It has come to this: under pressure from the international community for its handing of the violence in southern Kyrgyzstan, the provisional government in Bishkek is blaming the media.

Officials are complaining bitterly about what they claim is biased western media coverage of the violence in southern Kyrgyzstan, which has claimed hundreds of lives and displaced hundreds of thousands. Allegedly slanted reporting, provisional leaders add, helped fan unrest and spread negative stereotypes about ethnic Kyrgyz.

Journalists rushed to Osh, the scene of the most severe Uzbek-Kyrgyz clashes on June 11-14. Western reporting found clear evidence of atrocities committed by both sides. Western reports also found that a vast majority of casualties comprised Uzbeks, and that Uzbek neighborhoods appeared to suffer more damage than did Kyrgyz areas of the city. In addition, an overwhelming proportion of those displaced were Uzbeks.

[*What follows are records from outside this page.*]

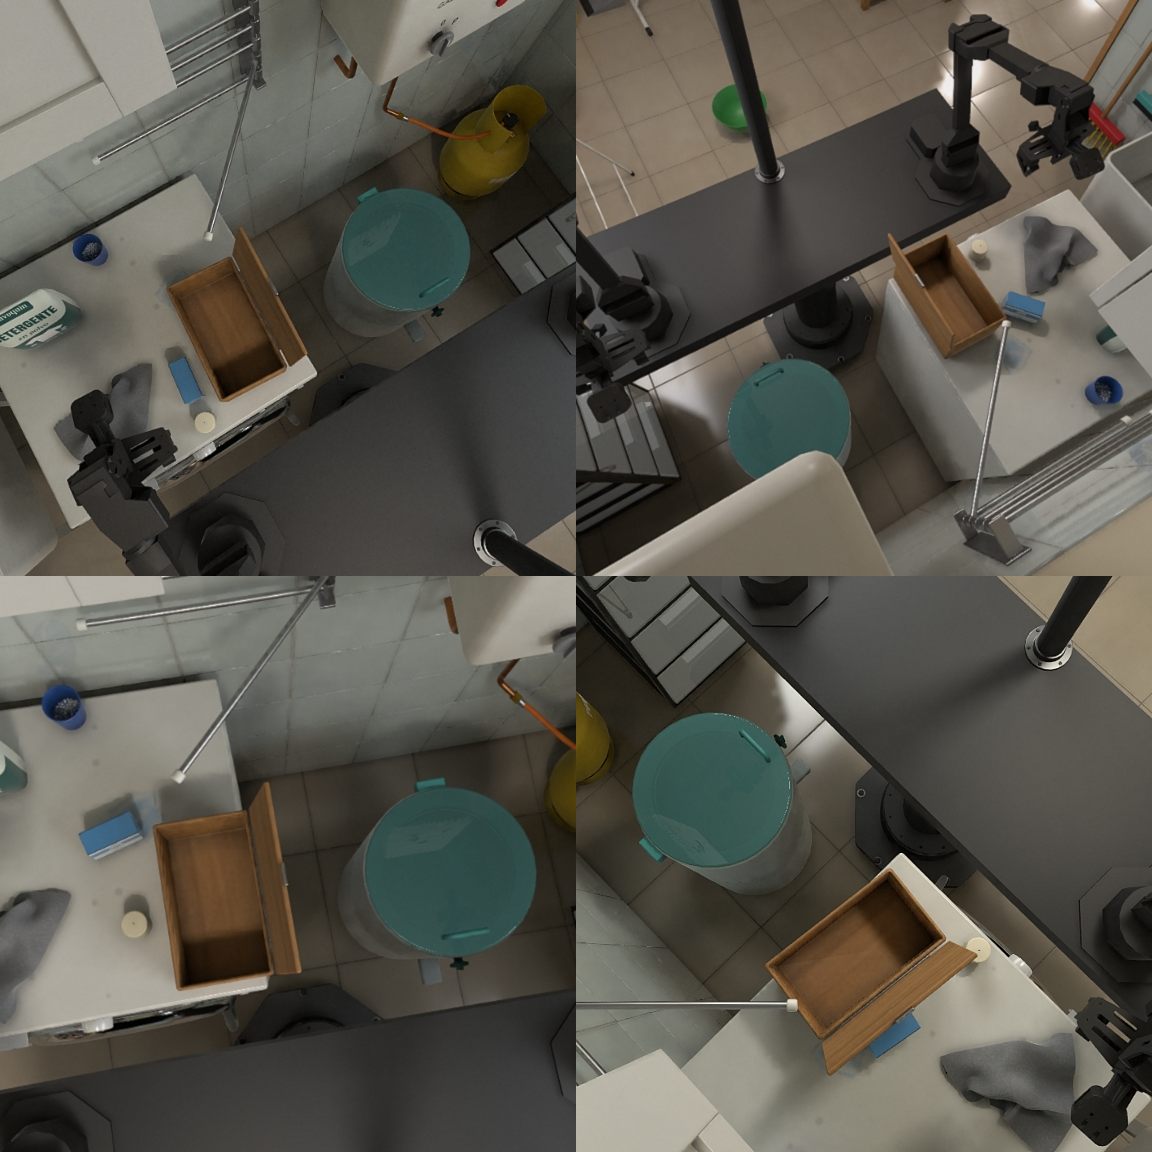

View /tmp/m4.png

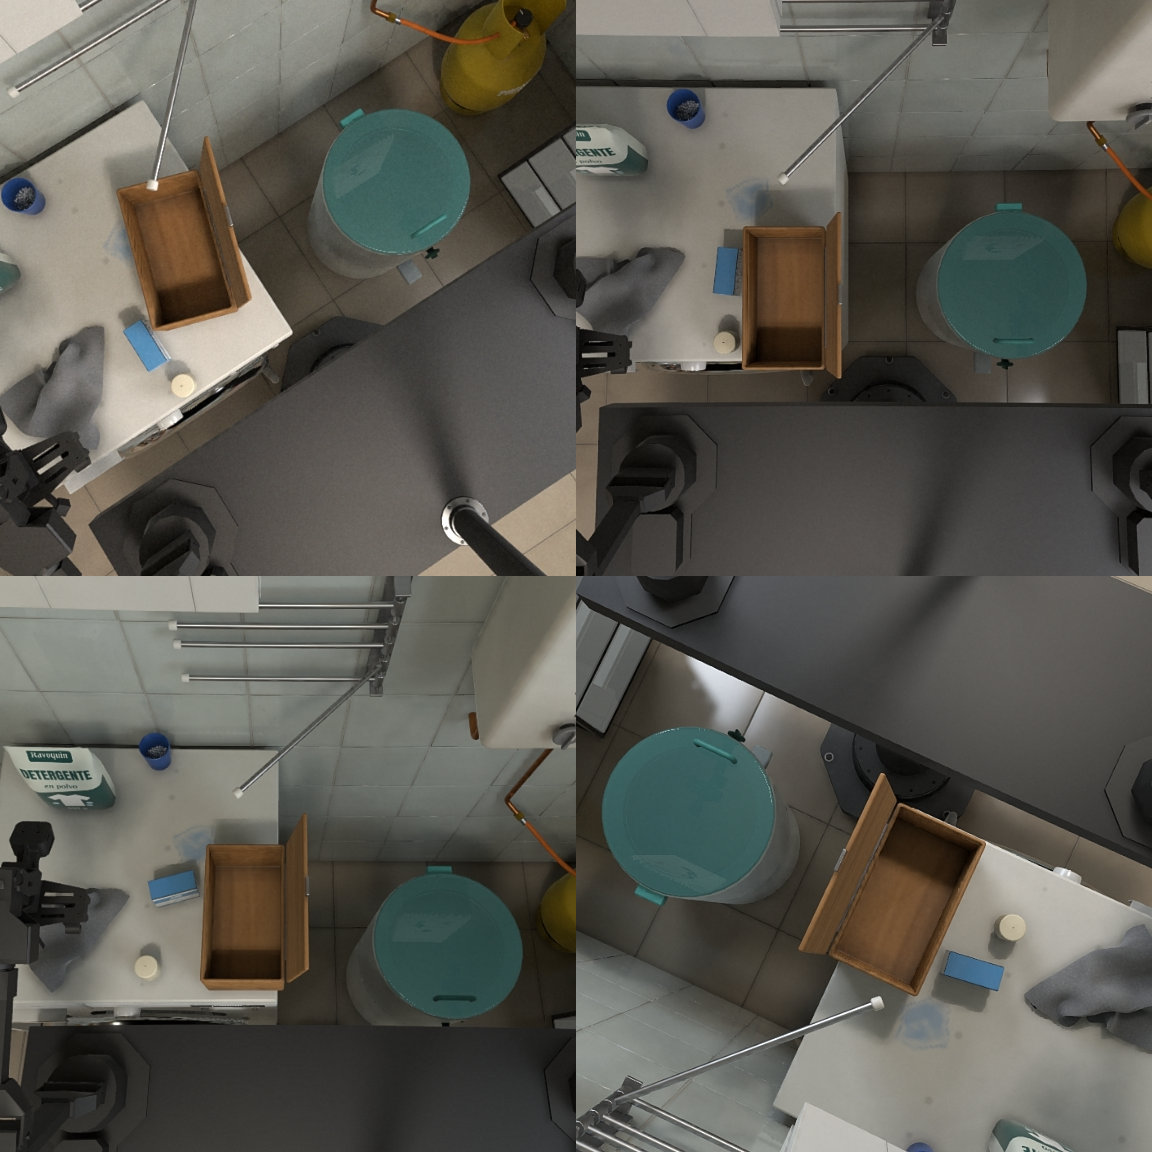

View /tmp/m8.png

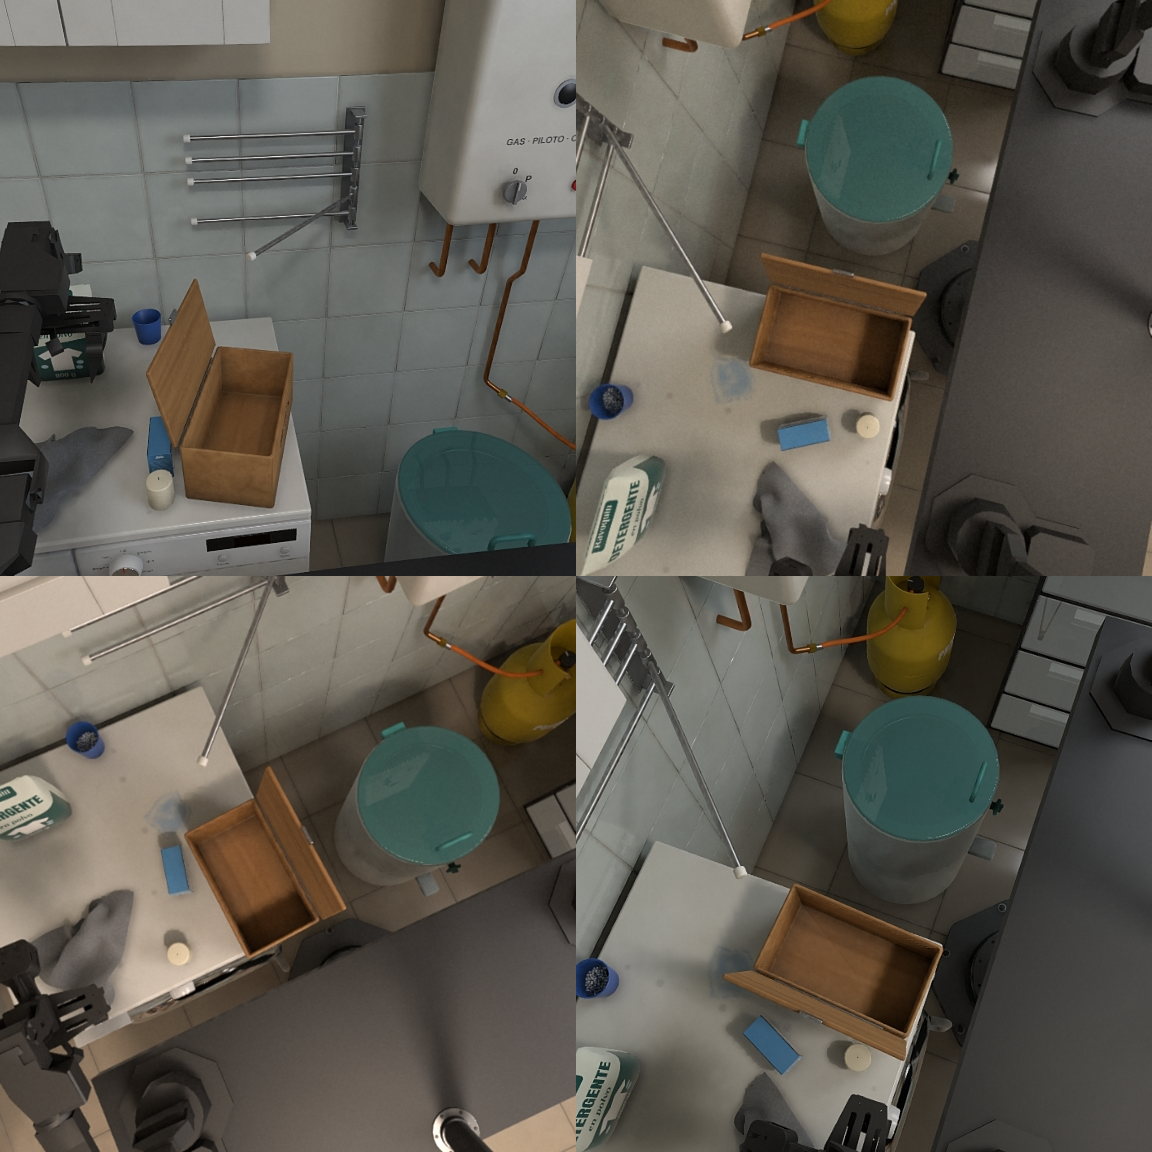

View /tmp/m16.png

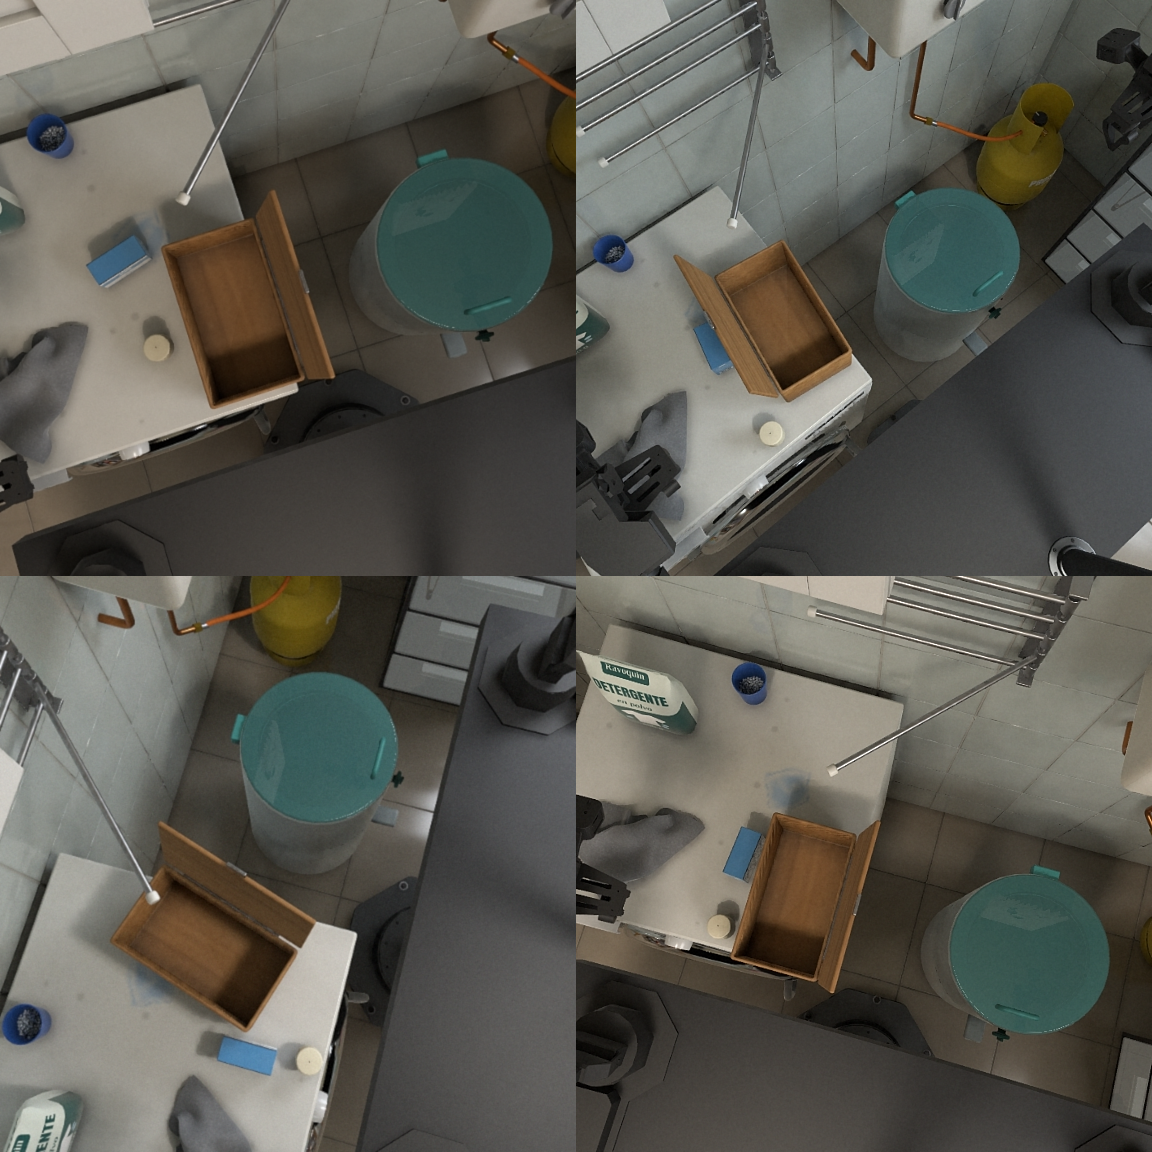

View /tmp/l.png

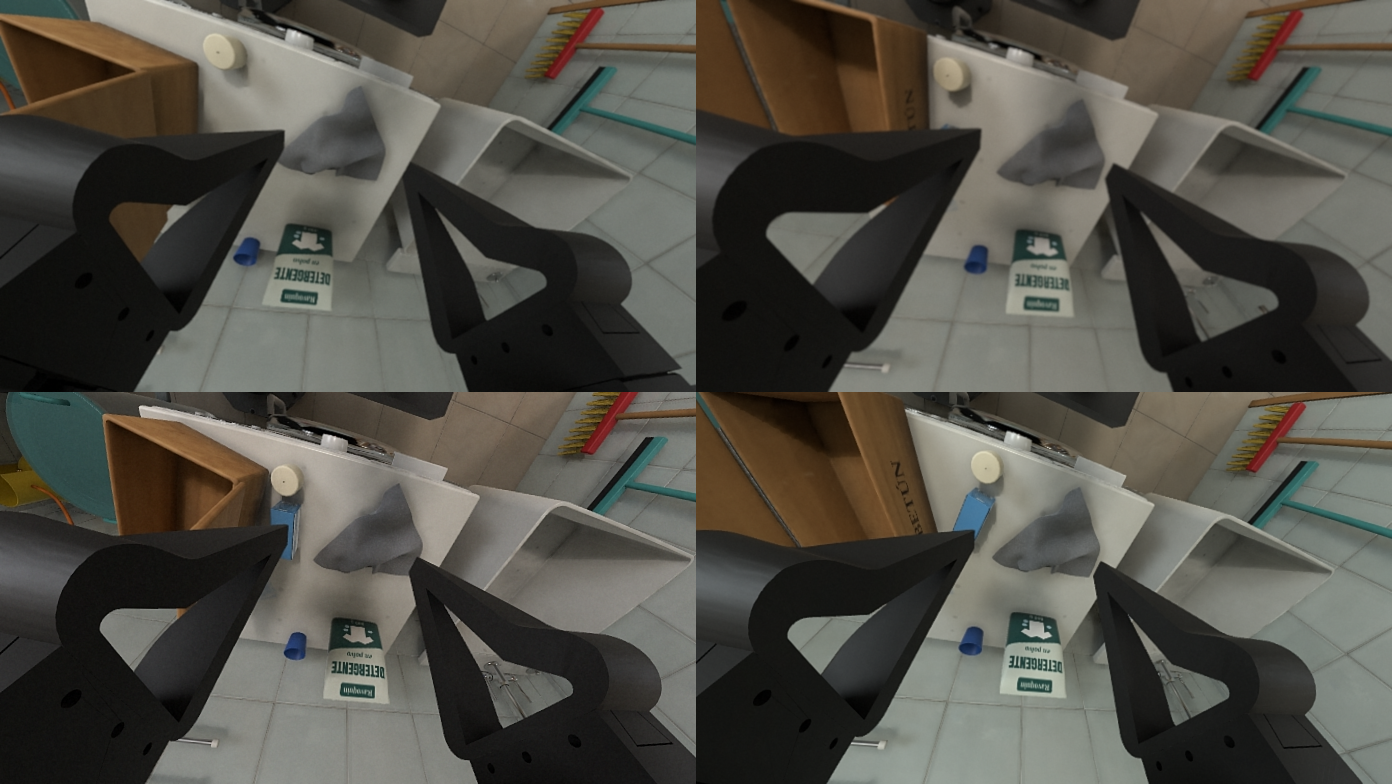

“It can hardly be put in any doubt that the scale of attacks on Uzbeks was huge and that Uzbeks seem to have suffered overwhelmingly,” said a western reporter not affiliated with EurasiaNet.org, who covered the violence in southern Kyrgyzstan. The reporter spoke on condition of anonymity out of concern about possible provisional government retaliation.

Provisional leaders insist that members of former president Kurmanbek Bakiyev’s family stoked the violence out of a desire to keep Kyrgyzstan unstable. Maxim Bakiyev, a son of the former president, has denied the allegation, countering that the provisional government is trying to make him a scapegoat. Rights groups have called for an independent investigation into the violence. The provisional government has so far resisted the idea, contending that it will carry out its own investigation.

A provisional government spokesman in Bishkek was highly critical of foreign journalists for supposedly not reporting on the Osh events in an objective manner. “Western media covered [the conflict] in a very one-sided way and they pick information that is good for them,” Kemel Belekov of the interim government’s press service told EurasiaNet.org. “Some western media outlets are even calling it a genocide of the Uzbek people. That is not true. […] Our suggestion is to show both sides, Kyrgyz and Uzbek.”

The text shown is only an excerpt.